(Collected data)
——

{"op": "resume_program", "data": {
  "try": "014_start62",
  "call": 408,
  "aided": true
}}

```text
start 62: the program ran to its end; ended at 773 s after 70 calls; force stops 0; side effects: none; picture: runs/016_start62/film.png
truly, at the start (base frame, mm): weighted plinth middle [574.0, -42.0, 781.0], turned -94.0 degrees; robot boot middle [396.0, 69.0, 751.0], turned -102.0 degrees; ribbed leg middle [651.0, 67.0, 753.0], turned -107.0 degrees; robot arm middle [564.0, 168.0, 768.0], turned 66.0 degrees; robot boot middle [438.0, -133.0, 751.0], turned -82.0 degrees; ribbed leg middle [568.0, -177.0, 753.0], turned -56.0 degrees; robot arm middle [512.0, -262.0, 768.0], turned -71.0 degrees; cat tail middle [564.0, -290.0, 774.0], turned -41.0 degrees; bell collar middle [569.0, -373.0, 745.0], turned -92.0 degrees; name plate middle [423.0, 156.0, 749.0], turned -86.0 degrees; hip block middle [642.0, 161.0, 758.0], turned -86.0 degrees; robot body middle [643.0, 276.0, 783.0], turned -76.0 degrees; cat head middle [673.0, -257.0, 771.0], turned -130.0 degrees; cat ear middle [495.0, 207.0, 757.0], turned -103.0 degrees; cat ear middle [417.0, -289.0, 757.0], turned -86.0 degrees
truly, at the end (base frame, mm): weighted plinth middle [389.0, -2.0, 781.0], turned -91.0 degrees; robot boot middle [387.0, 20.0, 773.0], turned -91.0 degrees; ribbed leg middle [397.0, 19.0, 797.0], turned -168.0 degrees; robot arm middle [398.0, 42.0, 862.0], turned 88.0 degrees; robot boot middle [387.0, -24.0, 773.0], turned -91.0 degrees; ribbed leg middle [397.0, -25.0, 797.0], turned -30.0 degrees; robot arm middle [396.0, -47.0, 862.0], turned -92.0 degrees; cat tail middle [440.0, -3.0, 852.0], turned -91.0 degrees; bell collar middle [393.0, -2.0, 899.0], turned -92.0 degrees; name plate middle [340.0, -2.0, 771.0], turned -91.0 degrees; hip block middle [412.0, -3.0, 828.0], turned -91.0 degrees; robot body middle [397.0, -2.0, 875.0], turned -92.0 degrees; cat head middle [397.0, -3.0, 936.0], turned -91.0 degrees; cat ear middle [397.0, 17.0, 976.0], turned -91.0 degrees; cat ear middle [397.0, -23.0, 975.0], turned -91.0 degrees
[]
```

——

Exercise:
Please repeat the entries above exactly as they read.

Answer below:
{"op": "resume_program", "data": {
  "try": "014_start62",
  "call": 408,
  "aided": true
}}

```text
start 62: the program ran to its end; ended at 773 s after 70 calls; force stops 0; side effects: none; picture: runs/016_start62/film.png
truly, at the start (base frame, mm): weighted plinth middle [574.0, -42.0, 781.0], turned -94.0 degrees; robot boot middle [396.0, 69.0, 751.0], turned -102.0 degrees; ribbed leg middle [651.0, 67.0, 753.0], turned -107.0 degrees; robot arm middle [564.0, 168.0, 768.0], turned 66.0 degrees; robot boot middle [438.0, -133.0, 751.0], turned -82.0 degrees; ribbed leg middle [568.0, -177.0, 753.0], turned -56.0 degrees; robot arm middle [512.0, -262.0, 768.0], turned -71.0 degrees; cat tail middle [564.0, -290.0, 774.0], turned -41.0 degrees; bell collar middle [569.0, -373.0, 745.0], turned -92.0 degrees; name plate middle [423.0, 156.0, 749.0], turned -86.0 degrees; hip block middle [642.0, 161.0, 758.0], turned -86.0 degrees; robot body middle [643.0, 276.0, 783.0], turned -76.0 degrees; cat head middle [673.0, -257.0, 771.0], turned -130.0 degrees; cat ear middle [495.0, 207.0, 757.0], turned -103.0 degrees; cat ear middle [417.0, -289.0, 757.0], turned -86.0 degrees
truly, at the end (base frame, mm): weighted plinth middle [389.0, -2.0, 781.0], turned -91.0 degrees; robot boot middle [387.0, 20.0, 773.0], turned -91.0 degrees; ribbed leg middle [397.0, 19.0, 797.0], turned -168.0 degrees; robot arm middle [398.0, 42.0, 862.0], turned 88.0 degrees; robot boot middle [387.0, -24.0, 773.0], turned -91.0 degrees; ribbed leg middle [397.0, -25.0, 797.0], turned -30.0 degrees; robot arm middle [396.0, -47.0, 862.0], turned -92.0 degrees; cat tail middle [440.0, -3.0, 852.0], turned -91.0 degrees; bell collar middle [393.0, -2.0, 899.0], turned -92.0 degrees; name plate middle [340.0, -2.0, 771.0], turned -91.0 degrees; hip block middle [412.0, -3.0, 828.0], turned -91.0 degrees; robot body middle [397.0, -2.0, 875.0], turned -92.0 degrees; cat head middle [397.0, -3.0, 936.0], turned -91.0 degrees; cat ear middle [397.0, 17.0, 976.0], turned -91.0 degrees; cat ear middle [397.0, -23.0, 975.0], turned -91.0 degrees
[]
```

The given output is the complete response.